There is only one altar in the symbolic visions of Revelation, standing before the Heavenly Throne in the sight of God, and that altar corresponds to the golden incense altar in the Holy of the Tabernacle and Temple, standing before the vail which shrouded the Most Holy wherein dwelt the Majesty of the Most High. The other altar of the Levitical ritual, the Brasen Altar of sacrifice in the outer court, would be manifestly improper in these visions, for the sacrifice Jesus made when He suffered death on the Cross was over and done with and He is now officiating in the presence of the Father on behalf of his Church. So the angel standing at the altar is Christ in his post‑resurrection status, bringing to the Father the offerings of his Church. This does picture, more eloquently than can Leviticus, an essential part of the Levitical ritual. Following the sacrifice of the sin‑offering on the Brasen Altar in the Court, it was the duty of the High Priest to take a censer of burning coals, with incense, into the Holy with him when he carried the blood of the sin‑offering to sprinkle on the Mercy‑Seat. He could not enter the Most Holy with that blood until he had first offered incense on the Golden Altar in the Holy. With that cloud of "sweet smelling savour" preceding him into the presence of God, he could pass within the Vail and present the blood of the sin‑offering in confidence that it would be accepted.
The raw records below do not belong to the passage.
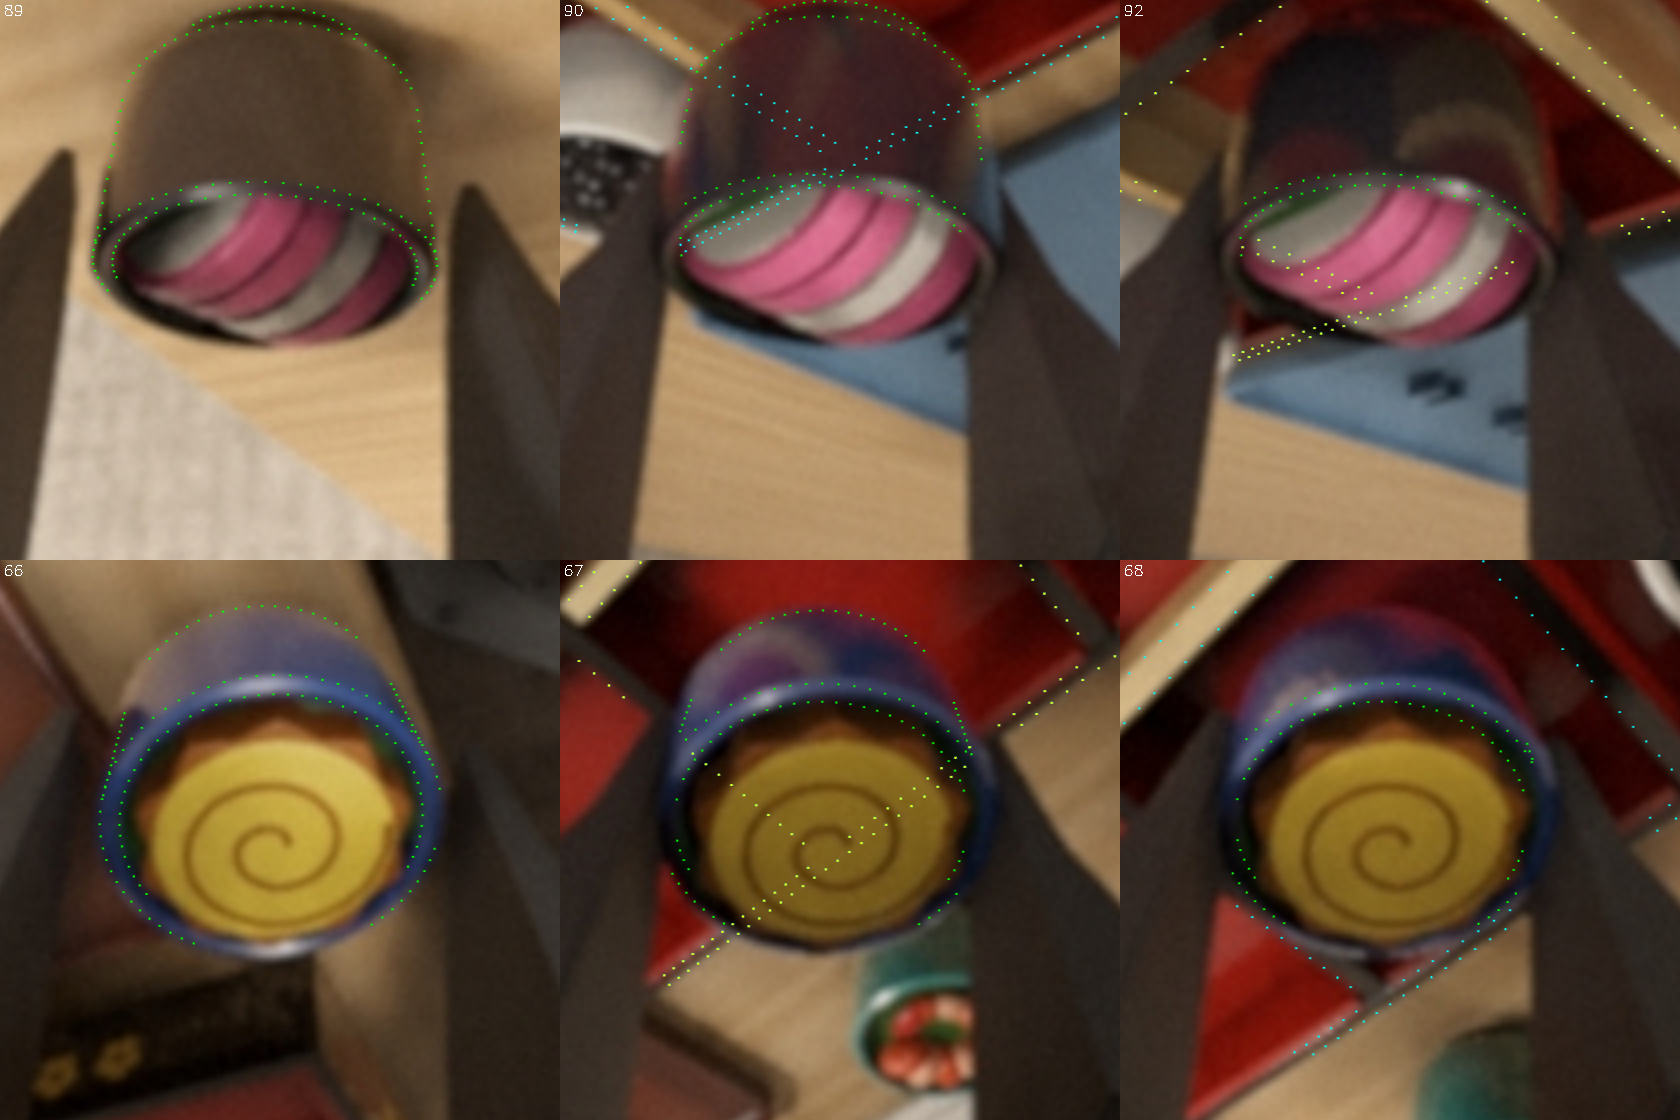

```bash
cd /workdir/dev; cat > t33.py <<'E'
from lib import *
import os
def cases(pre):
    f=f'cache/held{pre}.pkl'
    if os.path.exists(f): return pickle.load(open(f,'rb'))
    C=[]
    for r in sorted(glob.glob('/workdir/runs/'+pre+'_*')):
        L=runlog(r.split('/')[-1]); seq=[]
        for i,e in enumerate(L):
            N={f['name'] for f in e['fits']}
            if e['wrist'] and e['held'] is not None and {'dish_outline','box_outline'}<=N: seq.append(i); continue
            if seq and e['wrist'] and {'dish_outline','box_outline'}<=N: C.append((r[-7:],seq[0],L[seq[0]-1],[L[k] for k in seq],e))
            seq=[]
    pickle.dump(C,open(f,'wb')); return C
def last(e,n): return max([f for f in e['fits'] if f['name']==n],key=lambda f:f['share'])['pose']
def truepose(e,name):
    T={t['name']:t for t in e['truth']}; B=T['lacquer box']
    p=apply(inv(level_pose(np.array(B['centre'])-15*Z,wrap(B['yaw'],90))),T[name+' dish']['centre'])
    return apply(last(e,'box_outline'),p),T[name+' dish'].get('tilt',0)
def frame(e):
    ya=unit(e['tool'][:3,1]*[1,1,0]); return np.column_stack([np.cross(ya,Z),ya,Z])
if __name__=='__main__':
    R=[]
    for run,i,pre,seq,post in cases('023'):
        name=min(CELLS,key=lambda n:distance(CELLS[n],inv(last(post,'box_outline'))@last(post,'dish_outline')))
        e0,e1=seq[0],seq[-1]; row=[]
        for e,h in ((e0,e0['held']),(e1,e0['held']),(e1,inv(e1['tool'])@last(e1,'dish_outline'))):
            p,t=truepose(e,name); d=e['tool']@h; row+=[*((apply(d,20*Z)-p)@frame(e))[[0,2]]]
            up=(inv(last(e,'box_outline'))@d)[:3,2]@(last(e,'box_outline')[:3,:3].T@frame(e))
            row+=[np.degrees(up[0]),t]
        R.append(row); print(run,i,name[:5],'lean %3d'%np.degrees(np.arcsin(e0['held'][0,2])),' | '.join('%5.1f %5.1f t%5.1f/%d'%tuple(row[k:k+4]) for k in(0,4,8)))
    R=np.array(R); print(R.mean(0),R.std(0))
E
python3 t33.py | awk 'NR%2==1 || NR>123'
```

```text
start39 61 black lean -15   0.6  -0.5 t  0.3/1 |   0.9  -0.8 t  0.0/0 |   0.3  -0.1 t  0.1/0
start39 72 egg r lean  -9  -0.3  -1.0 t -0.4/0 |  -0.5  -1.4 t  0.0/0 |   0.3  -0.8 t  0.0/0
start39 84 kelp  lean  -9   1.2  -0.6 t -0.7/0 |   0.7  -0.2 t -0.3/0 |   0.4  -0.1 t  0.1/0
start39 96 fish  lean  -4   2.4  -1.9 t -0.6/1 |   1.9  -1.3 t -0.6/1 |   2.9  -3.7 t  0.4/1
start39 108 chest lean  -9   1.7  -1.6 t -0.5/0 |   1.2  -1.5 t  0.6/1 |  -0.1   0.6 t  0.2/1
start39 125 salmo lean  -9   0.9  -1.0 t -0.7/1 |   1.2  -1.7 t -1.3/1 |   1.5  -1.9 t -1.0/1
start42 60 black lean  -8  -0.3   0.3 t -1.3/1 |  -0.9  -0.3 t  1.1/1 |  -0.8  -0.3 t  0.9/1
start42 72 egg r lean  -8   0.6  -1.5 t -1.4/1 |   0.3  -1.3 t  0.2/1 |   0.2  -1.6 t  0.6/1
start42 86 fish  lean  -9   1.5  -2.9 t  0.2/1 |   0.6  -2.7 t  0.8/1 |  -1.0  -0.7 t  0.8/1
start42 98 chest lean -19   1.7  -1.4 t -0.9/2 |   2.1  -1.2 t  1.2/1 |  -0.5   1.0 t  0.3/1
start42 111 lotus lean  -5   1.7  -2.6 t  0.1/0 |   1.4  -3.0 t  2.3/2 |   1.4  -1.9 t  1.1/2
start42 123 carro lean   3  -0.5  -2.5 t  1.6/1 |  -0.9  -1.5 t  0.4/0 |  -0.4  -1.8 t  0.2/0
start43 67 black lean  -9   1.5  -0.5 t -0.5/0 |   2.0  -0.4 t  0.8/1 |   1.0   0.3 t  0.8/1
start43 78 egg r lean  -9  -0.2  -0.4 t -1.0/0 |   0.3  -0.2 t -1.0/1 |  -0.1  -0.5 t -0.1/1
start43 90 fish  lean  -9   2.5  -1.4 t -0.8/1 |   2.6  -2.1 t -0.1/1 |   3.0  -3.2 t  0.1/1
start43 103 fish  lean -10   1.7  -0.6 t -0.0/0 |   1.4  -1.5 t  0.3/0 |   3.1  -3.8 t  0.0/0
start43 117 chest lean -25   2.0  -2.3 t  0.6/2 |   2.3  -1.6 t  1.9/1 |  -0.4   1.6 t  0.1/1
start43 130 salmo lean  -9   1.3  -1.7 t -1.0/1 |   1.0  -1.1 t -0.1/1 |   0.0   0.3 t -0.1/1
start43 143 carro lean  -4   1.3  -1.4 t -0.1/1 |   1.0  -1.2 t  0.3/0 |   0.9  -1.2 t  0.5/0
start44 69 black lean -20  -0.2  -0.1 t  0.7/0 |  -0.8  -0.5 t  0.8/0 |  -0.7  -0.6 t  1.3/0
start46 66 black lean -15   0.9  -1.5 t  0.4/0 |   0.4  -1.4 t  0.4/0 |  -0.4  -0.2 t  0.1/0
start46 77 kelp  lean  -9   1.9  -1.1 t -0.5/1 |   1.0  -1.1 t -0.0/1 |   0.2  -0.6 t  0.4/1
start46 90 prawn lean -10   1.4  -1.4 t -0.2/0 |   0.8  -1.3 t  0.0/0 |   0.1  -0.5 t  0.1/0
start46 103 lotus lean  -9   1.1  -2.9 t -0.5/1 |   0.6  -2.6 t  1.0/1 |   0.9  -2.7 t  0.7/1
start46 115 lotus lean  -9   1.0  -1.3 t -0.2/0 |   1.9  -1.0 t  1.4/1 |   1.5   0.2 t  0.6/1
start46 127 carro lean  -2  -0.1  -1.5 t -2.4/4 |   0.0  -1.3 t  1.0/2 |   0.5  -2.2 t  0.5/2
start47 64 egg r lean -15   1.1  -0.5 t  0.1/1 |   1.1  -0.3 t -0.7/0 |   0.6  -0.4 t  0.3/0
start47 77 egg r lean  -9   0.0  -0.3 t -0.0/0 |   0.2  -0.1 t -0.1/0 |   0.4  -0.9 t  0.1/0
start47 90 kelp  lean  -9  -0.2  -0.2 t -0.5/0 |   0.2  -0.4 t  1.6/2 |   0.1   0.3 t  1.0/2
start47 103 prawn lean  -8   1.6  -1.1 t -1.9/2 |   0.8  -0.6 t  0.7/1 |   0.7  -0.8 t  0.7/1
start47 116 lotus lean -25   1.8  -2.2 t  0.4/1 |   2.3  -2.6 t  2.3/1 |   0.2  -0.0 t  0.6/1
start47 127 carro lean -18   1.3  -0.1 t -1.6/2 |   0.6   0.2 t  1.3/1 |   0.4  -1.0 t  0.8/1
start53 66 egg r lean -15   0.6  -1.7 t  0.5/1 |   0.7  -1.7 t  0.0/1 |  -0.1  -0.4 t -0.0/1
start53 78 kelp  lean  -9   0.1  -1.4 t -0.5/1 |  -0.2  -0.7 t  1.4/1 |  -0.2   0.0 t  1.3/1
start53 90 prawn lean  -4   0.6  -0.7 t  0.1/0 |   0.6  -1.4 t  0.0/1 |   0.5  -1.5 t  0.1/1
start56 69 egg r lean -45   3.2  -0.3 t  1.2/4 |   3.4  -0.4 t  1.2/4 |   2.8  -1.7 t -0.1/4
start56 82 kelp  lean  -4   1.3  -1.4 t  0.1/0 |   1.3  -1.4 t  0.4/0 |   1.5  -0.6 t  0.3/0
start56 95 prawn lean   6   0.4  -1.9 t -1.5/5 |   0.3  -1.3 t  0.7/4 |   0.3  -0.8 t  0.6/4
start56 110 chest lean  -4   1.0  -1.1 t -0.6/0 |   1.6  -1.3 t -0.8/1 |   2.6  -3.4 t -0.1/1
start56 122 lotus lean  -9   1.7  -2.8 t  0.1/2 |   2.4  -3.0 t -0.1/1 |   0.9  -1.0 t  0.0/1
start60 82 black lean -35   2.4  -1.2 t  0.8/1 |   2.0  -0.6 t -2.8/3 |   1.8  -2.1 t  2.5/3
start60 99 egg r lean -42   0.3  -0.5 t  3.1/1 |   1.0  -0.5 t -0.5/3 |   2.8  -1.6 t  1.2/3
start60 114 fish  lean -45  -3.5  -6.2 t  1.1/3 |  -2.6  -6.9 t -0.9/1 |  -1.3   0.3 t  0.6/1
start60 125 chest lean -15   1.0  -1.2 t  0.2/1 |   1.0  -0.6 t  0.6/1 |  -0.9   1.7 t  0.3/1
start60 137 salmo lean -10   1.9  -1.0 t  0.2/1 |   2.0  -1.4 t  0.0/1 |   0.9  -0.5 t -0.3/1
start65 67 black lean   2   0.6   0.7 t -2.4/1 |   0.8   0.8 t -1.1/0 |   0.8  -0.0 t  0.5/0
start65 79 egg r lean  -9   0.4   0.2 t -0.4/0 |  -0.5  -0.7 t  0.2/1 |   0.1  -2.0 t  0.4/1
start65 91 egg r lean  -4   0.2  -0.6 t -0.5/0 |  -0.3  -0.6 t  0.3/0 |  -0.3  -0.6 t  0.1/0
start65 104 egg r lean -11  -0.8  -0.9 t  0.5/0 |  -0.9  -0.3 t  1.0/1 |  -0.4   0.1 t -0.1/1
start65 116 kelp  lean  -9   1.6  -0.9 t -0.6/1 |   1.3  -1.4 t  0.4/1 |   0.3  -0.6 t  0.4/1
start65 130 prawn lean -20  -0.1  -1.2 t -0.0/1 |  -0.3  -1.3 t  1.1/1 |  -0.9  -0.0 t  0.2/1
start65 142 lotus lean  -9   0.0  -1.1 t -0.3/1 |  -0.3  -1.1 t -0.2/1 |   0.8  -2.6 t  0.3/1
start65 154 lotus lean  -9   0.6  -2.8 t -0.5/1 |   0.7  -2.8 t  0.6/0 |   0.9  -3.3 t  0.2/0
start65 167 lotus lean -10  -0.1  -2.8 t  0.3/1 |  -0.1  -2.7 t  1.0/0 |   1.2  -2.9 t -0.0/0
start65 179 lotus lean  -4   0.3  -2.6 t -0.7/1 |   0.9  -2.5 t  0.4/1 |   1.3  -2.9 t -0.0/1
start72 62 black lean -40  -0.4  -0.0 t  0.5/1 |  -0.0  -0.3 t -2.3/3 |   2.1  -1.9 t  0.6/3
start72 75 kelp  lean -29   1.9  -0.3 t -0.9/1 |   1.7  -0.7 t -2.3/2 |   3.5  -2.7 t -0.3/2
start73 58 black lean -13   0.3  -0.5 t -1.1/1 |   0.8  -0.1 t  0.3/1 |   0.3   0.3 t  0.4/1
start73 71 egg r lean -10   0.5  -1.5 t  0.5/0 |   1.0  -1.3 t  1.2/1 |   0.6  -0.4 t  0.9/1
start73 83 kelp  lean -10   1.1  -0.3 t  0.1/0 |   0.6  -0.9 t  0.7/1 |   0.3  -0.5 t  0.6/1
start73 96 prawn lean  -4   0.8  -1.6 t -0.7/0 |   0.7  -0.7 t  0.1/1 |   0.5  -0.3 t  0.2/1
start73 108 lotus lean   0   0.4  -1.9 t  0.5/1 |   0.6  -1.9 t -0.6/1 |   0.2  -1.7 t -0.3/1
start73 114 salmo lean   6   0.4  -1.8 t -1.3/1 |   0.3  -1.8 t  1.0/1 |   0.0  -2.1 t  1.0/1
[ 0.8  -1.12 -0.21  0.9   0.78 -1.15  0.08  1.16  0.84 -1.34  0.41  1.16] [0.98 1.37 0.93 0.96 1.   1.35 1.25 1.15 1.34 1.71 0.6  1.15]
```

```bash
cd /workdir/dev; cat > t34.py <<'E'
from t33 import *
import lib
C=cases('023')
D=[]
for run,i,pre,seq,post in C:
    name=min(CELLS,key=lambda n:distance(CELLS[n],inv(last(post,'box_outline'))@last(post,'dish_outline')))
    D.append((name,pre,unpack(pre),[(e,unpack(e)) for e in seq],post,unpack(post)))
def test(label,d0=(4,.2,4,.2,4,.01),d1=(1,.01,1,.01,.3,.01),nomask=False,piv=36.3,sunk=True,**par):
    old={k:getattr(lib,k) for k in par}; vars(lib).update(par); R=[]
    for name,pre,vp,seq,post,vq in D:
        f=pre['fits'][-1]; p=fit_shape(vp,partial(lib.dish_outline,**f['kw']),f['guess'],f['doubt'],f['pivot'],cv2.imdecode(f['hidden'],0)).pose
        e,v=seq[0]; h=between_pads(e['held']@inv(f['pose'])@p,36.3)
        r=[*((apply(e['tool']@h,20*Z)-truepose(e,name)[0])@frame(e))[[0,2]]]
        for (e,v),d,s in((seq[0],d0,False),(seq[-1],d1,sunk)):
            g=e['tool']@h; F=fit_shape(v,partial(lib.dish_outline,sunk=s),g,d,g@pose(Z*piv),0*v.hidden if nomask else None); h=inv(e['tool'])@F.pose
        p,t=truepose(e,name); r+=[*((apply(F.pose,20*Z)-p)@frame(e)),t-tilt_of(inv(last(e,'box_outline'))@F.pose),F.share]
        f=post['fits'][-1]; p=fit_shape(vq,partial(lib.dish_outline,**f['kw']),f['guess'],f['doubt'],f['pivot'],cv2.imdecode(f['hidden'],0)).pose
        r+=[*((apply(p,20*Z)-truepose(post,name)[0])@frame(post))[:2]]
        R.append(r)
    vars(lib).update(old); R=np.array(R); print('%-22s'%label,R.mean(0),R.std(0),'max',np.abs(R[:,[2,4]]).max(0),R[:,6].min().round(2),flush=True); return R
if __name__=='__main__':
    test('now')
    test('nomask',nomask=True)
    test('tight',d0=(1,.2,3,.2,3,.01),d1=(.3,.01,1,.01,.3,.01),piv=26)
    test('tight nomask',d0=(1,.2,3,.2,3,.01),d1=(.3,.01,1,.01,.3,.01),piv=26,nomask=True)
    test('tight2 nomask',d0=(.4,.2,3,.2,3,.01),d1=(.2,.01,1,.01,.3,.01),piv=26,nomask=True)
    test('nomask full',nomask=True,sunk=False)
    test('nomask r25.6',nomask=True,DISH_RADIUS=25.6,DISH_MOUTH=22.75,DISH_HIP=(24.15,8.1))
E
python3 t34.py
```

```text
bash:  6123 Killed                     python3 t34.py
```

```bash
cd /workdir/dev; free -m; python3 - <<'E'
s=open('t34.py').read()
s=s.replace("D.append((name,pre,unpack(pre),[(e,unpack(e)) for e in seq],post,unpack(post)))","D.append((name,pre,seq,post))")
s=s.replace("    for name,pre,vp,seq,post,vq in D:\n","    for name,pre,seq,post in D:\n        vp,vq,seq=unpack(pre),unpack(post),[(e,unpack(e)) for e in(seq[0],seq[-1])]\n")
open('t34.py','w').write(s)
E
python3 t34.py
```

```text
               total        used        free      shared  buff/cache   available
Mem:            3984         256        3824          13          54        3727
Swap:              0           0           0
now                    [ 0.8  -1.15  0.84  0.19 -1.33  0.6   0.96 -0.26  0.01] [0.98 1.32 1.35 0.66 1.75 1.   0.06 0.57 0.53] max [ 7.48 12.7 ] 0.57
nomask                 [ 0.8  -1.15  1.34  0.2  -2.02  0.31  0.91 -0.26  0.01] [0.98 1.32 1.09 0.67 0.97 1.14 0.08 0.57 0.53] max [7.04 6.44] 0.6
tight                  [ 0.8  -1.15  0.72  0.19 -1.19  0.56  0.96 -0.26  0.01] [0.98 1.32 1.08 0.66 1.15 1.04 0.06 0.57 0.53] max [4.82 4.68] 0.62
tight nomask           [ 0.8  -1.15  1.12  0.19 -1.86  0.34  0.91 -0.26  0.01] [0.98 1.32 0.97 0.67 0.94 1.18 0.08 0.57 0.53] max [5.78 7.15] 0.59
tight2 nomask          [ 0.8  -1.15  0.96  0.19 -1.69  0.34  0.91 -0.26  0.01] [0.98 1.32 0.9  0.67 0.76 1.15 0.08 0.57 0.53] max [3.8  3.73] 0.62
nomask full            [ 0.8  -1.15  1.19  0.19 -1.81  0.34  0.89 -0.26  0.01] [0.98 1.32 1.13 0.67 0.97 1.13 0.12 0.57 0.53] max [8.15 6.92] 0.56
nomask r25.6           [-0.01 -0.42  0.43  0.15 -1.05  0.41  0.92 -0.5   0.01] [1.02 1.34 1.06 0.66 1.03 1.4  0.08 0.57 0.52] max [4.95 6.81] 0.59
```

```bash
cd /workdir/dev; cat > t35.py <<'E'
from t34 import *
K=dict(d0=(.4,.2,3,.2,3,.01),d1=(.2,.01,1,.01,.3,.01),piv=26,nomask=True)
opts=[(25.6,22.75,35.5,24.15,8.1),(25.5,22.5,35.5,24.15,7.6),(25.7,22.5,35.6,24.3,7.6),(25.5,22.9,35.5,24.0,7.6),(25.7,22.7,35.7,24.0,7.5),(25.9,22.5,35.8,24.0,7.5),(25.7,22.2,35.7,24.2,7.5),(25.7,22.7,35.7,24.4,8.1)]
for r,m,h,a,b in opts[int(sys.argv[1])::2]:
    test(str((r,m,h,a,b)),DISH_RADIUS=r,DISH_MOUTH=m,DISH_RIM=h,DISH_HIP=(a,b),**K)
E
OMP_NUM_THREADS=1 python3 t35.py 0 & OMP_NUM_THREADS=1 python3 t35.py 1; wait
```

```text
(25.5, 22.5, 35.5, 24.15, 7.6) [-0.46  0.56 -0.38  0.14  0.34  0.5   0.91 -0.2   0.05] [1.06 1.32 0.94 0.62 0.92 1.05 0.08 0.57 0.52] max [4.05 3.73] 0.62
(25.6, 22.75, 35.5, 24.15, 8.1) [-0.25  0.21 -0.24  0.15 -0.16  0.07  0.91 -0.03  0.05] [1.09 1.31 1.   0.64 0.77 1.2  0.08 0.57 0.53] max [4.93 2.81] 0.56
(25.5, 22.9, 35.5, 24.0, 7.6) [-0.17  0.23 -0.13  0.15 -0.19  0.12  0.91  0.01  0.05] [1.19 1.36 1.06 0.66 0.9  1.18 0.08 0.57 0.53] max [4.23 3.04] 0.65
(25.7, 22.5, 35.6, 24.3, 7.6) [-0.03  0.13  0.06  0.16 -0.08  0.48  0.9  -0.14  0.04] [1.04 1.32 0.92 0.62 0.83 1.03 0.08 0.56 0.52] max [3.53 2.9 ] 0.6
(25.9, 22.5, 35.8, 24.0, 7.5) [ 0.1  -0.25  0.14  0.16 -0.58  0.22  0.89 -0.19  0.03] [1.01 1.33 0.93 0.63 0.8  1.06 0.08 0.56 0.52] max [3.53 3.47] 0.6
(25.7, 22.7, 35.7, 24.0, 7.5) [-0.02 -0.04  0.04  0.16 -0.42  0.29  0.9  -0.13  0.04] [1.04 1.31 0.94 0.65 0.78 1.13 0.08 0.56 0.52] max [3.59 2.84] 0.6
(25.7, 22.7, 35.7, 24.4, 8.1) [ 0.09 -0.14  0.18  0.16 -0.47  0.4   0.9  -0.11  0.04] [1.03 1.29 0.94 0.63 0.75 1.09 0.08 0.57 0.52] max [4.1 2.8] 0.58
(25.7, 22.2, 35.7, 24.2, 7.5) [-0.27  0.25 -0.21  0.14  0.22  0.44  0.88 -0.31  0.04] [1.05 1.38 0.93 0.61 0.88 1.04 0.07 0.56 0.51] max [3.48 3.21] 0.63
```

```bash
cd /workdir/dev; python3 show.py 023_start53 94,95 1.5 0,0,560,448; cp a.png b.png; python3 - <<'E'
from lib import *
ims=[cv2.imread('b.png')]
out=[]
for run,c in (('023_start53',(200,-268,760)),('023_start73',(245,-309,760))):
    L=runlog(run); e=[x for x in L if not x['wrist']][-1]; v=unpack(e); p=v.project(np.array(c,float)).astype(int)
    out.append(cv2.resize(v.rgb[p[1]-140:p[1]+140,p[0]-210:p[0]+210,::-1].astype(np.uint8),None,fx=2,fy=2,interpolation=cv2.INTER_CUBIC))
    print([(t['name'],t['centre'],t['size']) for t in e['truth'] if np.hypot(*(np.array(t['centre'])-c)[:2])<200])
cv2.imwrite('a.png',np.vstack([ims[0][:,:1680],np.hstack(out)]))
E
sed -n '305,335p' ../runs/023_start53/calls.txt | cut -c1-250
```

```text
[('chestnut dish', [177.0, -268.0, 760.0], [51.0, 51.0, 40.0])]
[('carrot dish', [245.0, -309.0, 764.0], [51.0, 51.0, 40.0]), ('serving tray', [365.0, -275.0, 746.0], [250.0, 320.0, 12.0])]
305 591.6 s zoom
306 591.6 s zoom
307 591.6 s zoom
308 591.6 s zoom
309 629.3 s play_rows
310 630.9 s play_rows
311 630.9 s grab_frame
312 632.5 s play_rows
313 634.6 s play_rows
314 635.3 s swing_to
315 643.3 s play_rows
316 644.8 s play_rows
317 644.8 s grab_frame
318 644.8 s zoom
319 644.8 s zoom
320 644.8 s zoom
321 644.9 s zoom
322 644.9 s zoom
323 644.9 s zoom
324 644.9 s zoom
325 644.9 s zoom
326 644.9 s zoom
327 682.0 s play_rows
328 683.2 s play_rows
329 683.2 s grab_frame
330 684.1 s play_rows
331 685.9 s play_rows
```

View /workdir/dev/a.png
This is a picture of Jesus the Church’s High Priest in the doctrinal aspect, officiating in the presentation of the sin‑offering which is the means of removing sin from the world. Here again Heb.2 comes in. "In all things it behoved him to be made like unto his brethren, that he might be a merciful and faithful High Priest in things pertaining to God, to make reconciliation for the sins of the people." (Heb.2:17) That is what the angel is doing here at the altar. The Ransom has been given; the man Christ Jesus has given his life on the Cross and the way is legally clear for all men to return from the grave and stand trial for life. But that of itself does not give them reconciliation to God. There is a long story yet to tell before that blessed outcome can be proclaimed. And the first step in the programme is the selection of those who, like their Master, are prepared to pour out their own lives unto death in a daily dying, as did He.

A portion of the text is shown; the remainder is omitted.